NON-ROMANTIC LITERATURE.--Nevertheless, as was only natural, throughout
the whole of the romantic epoch there was an entire literature which did
not submit to its influence, and simply carried on the tradition of
the eighteenth century. In poetry there was the witty, malicious, and
very often highly exalted Beranger, whose songs are almost always
excellent songs and sometimes are odes; and there was also the able and
dexterous but frigid Casimir Delavigne. In prose there was Benjamin
Constant, supremely oratorical and a very luminous orator, also
a religious philosopher in his work _On Religions_, and a novelist in his
admirable _Adolphus_, which was semi-autobiographical.

Classical also were Joseph de Maistre, in his political considerations
(_Evenings in St.
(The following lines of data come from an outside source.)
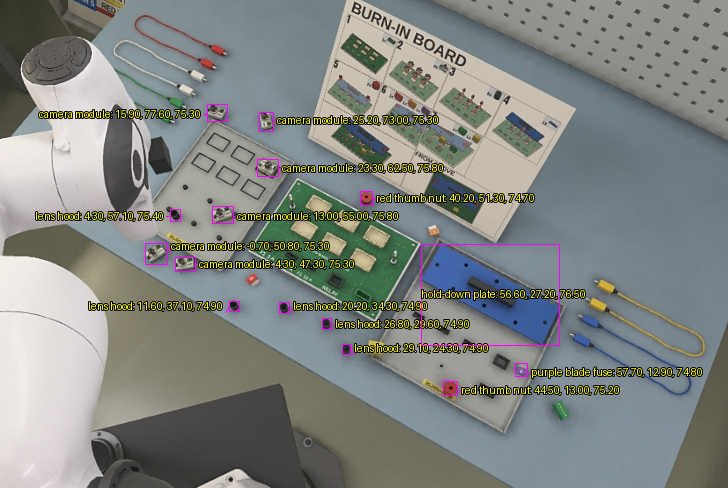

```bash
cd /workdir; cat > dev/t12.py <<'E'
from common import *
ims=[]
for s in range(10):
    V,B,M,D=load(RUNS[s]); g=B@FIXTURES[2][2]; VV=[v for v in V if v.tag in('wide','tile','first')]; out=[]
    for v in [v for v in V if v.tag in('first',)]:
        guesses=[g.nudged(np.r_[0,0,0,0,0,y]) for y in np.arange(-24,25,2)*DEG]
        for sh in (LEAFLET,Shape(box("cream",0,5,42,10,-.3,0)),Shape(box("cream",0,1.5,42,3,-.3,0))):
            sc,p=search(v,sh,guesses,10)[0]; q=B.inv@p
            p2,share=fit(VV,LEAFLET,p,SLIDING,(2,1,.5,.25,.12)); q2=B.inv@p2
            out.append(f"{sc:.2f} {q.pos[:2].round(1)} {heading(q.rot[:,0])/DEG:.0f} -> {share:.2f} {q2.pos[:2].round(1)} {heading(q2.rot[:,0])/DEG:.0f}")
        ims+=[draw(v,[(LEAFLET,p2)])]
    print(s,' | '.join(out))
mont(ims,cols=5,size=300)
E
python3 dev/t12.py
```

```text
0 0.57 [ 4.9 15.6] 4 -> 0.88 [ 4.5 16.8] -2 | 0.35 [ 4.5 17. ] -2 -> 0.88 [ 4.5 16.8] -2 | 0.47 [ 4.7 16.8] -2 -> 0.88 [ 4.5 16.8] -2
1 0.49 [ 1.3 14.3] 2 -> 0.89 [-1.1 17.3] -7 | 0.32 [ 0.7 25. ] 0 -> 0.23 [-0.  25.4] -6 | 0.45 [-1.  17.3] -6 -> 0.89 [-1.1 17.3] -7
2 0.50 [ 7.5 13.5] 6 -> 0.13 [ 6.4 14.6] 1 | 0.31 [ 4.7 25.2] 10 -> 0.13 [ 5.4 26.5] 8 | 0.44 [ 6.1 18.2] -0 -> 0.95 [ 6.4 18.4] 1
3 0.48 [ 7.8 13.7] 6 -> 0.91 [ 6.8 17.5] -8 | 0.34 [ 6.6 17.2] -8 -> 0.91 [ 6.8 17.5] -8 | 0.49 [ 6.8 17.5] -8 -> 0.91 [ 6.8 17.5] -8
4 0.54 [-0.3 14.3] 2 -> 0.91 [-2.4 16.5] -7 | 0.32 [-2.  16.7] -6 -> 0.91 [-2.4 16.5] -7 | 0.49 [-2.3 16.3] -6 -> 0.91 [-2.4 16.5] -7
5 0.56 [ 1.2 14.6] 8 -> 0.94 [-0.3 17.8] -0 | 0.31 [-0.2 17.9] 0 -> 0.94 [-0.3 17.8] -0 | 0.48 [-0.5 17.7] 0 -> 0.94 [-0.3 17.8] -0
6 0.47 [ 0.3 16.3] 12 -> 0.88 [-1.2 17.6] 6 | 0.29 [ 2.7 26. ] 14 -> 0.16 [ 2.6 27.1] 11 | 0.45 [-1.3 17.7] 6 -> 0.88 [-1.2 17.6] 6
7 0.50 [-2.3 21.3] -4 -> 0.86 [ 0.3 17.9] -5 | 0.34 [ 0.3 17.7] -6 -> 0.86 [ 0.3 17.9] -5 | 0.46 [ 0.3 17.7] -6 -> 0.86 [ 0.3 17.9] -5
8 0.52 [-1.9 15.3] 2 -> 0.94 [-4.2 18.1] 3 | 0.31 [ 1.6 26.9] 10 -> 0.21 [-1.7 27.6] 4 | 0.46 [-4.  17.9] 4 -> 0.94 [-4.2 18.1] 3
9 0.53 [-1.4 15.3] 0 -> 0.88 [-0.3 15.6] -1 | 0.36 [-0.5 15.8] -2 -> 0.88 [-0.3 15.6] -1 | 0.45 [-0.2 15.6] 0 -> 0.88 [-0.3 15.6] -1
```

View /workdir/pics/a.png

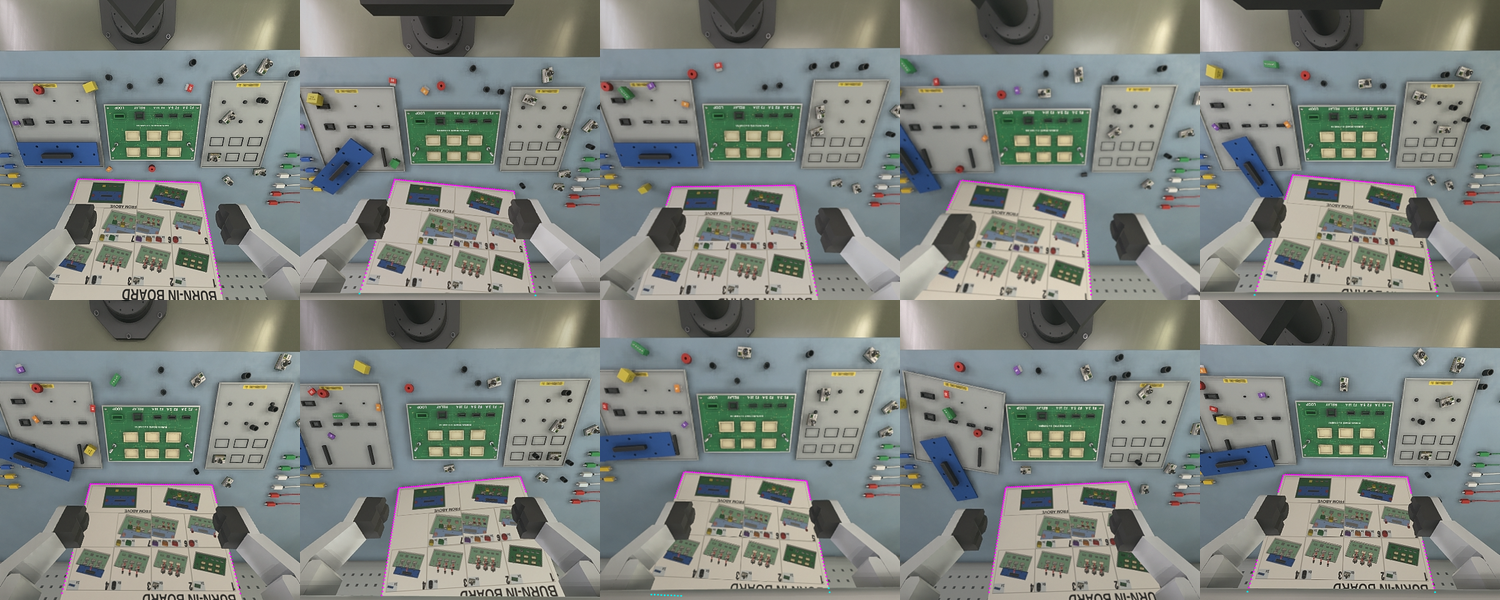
Petersburg_), and, in fiction, Merimee, accurate,
precise, trenchant, and cultured; finally in criticism, Sainte-Beuve, who
began, it is true, by being the theorist and literary counsellor of
romanticism, but who was soon freed from the spell, almost from 1830, and
became author of _Port Royal_. Though possessing a wide and receptive
mind because he was personified intelligence, he was decisively classical
in his preferences, sentiments, ideas, and even in his style.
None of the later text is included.